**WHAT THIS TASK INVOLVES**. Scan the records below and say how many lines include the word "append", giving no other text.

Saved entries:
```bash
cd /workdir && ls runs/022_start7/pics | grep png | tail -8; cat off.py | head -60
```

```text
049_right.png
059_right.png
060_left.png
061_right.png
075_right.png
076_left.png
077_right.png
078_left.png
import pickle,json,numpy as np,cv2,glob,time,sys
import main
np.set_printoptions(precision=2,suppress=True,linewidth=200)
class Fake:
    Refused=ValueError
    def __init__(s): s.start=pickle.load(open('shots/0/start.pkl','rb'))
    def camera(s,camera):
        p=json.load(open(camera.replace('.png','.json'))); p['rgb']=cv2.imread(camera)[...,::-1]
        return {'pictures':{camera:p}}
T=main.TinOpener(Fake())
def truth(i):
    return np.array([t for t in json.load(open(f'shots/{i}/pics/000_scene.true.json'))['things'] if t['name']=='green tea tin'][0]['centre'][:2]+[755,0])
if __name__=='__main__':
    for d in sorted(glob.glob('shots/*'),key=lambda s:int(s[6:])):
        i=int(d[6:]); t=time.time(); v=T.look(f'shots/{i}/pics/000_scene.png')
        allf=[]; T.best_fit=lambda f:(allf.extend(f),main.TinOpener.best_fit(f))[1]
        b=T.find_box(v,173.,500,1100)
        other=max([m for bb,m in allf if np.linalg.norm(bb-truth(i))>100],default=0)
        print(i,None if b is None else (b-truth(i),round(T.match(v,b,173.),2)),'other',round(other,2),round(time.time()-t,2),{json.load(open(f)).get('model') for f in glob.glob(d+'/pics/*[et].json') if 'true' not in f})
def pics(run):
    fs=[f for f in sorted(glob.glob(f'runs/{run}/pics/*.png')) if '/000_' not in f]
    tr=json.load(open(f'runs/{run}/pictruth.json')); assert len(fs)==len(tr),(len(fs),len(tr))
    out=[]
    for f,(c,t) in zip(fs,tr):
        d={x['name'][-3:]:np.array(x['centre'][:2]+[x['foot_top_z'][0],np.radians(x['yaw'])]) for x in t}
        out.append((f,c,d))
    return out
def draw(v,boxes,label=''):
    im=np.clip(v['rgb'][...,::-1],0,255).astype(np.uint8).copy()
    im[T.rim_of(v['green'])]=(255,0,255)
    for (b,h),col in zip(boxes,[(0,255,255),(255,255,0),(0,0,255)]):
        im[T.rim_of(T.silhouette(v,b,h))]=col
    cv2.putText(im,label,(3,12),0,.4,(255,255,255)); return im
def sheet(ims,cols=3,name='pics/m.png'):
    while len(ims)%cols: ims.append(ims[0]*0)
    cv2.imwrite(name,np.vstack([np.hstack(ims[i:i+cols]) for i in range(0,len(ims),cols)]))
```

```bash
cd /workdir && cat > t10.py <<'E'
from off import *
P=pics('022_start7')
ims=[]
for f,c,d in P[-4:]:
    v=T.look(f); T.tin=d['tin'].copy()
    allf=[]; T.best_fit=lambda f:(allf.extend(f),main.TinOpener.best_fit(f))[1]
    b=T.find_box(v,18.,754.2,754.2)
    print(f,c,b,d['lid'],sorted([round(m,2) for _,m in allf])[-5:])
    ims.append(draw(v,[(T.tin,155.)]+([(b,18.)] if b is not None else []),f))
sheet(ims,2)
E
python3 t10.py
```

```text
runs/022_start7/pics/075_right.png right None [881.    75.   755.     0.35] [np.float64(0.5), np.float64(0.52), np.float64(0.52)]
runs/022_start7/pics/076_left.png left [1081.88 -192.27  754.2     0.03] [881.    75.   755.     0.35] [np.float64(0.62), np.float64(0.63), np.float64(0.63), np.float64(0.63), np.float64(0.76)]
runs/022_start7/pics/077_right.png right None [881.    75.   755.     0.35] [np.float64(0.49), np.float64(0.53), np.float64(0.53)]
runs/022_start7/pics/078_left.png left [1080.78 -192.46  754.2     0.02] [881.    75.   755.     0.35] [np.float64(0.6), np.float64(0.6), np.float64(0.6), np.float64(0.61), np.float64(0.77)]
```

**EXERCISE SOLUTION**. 3